Guo’s project, “CAREER: Computational Passive 3D Imaging,” centers on a type of 3D imaging that estimates the distance of objects from photographs without emitting light into the environment. Unlike active 3D technologies such as LiDAR, passive 3D imaging relies on naturally available light, which can make it more discreet, more energy efficient, and more robust towards adversarial attacks.

Those advantages make passive 3D imaging especially attractive for applications in national defense, robotics, wearable devices, underwater platforms and space exploration. But today’s systems still face major hurdles. They often work only at short range, require significant computing power, struggle in low-light conditions and can be difficult to combine with other imaging functions.

Guo’s research will develop a new family of technologies called computational passive 3D imaging. The approach combines advanced optical hardware with algorithms that work together to process environmental light more effectively during and after image capture.

The project will explore imaging methods that use tools such as metasurfaces, microelectromechanical systems and programmable optics, paired with both physics-based and learning-based algorithms. Guo and his team will also create mathematical models, simulation tools and experimental prototypes to evaluate how these systems perform in real-world conditions.

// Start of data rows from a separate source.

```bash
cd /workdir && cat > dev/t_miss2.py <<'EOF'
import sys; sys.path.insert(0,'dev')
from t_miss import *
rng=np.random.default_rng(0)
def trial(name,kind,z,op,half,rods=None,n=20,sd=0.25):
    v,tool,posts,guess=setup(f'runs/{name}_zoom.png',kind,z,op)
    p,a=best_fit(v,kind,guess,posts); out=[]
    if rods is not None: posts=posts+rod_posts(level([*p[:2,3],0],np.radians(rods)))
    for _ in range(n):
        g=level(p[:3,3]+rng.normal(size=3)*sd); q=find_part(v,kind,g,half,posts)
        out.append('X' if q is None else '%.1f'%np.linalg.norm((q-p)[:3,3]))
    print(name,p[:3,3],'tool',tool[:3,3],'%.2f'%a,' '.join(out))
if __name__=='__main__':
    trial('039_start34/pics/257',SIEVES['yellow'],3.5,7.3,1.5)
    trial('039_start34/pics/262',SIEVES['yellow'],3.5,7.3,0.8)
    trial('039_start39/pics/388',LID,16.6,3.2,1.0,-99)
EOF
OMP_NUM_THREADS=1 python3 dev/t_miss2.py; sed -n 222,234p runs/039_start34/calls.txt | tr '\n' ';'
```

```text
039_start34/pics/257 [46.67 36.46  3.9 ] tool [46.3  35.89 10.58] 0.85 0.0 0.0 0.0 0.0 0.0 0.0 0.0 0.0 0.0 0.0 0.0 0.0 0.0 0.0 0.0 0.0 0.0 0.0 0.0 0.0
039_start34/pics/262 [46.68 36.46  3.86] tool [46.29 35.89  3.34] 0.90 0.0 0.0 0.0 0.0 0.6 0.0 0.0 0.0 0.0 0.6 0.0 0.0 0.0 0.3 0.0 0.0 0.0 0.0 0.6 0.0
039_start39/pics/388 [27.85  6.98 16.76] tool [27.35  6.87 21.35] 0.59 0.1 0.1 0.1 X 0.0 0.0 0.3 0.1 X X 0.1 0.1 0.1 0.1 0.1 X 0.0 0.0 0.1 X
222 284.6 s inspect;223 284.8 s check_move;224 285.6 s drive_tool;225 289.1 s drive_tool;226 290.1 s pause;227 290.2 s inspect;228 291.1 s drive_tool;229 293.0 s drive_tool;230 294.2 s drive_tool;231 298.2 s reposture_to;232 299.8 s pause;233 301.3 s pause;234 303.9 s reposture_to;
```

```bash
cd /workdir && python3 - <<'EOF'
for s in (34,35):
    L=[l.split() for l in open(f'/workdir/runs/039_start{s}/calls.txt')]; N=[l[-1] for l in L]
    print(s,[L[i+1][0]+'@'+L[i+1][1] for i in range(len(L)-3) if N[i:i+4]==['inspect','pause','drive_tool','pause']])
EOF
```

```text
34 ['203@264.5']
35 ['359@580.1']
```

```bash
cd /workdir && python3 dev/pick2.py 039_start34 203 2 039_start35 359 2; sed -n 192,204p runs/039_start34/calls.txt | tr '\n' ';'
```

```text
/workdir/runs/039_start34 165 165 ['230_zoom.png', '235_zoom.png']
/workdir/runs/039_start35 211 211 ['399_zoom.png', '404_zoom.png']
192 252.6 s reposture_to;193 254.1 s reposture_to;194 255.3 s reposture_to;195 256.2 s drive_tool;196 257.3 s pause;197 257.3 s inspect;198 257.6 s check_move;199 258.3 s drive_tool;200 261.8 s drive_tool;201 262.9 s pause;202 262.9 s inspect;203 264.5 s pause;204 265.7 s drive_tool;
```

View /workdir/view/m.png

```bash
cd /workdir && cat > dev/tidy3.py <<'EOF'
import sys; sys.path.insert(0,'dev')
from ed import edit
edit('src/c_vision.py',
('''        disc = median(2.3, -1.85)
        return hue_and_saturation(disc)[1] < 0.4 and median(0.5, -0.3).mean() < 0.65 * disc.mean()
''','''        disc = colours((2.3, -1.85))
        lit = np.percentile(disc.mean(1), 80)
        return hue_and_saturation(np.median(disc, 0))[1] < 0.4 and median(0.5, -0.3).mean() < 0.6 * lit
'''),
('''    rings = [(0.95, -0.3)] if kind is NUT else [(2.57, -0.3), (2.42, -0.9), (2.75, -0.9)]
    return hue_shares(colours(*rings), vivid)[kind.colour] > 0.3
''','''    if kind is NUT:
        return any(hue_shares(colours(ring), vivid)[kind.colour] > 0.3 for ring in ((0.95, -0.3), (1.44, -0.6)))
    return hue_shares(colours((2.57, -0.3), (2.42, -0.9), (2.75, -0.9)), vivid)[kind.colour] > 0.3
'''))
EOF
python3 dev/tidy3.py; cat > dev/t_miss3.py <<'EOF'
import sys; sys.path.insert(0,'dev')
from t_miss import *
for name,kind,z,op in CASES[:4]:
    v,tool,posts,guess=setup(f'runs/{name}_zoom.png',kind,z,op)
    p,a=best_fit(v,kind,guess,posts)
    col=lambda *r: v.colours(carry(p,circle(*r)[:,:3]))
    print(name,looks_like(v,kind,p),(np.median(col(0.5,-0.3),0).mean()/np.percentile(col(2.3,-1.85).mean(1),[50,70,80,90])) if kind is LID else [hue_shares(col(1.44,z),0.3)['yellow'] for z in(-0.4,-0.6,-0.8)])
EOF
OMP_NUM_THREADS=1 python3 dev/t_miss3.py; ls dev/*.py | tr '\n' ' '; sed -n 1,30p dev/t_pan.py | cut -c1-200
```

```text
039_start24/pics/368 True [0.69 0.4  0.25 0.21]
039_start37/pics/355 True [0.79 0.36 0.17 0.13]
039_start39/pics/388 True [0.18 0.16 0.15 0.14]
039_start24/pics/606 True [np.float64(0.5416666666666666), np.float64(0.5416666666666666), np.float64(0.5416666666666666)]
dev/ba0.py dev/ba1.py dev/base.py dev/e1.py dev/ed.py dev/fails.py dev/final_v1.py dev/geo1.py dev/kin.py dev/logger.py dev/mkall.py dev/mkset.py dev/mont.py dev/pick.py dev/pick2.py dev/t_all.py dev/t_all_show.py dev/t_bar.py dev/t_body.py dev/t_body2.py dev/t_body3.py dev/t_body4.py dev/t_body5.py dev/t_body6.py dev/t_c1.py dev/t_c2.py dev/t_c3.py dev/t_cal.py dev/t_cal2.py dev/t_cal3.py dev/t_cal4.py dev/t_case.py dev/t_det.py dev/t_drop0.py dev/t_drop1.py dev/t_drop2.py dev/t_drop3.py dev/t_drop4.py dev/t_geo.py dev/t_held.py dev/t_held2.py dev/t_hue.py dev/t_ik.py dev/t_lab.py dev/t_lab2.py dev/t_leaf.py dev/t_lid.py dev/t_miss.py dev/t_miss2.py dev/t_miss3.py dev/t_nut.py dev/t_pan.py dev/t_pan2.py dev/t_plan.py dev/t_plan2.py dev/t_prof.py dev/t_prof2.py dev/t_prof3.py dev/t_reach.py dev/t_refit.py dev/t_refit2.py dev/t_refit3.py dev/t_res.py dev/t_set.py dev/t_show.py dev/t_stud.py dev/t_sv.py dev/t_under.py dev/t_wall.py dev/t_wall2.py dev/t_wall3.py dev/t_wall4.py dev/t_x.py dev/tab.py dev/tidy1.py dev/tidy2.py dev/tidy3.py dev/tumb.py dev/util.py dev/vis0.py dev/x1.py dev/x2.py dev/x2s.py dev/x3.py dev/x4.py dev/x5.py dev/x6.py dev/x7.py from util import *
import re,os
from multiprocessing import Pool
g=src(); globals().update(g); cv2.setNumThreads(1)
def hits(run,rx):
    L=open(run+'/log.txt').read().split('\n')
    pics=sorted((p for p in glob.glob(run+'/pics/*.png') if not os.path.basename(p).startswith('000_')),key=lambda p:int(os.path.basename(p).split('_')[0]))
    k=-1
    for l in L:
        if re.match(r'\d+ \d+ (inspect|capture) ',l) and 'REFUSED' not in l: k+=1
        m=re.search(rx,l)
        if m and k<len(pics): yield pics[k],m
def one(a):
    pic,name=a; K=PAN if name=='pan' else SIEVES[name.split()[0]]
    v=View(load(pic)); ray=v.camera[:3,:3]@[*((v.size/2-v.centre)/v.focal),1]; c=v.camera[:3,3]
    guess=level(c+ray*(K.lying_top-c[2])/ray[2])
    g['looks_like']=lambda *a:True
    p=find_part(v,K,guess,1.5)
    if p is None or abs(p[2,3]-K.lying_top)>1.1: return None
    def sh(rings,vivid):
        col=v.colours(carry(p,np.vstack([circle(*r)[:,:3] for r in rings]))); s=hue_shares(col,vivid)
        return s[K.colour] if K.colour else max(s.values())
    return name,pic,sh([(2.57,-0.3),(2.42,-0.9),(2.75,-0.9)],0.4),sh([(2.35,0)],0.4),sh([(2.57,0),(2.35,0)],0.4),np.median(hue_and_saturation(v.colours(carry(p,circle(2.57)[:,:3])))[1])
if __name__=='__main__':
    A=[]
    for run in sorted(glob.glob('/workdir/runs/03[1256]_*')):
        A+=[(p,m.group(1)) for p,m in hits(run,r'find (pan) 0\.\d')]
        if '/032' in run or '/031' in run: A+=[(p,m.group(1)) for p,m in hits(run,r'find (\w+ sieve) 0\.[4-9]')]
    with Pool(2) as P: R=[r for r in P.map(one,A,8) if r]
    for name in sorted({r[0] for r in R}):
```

“Passive 3D imaging has enormous potential because it can recover depth information without actively illuminating a scene, but existing solutions still face important practical limitations,” Guo said. “Through this project, we hope to develop new imaging methods that can operate at longer distances, use less power, perform better in low light and expand what passive 3D imaging can do in real-world applications.”

The project also includes an educational component. Guo will create and share camera-themed learning activities for students from middle school through graduate school, helping strengthen the hands-on experimental skills needed in the future engineering workforce.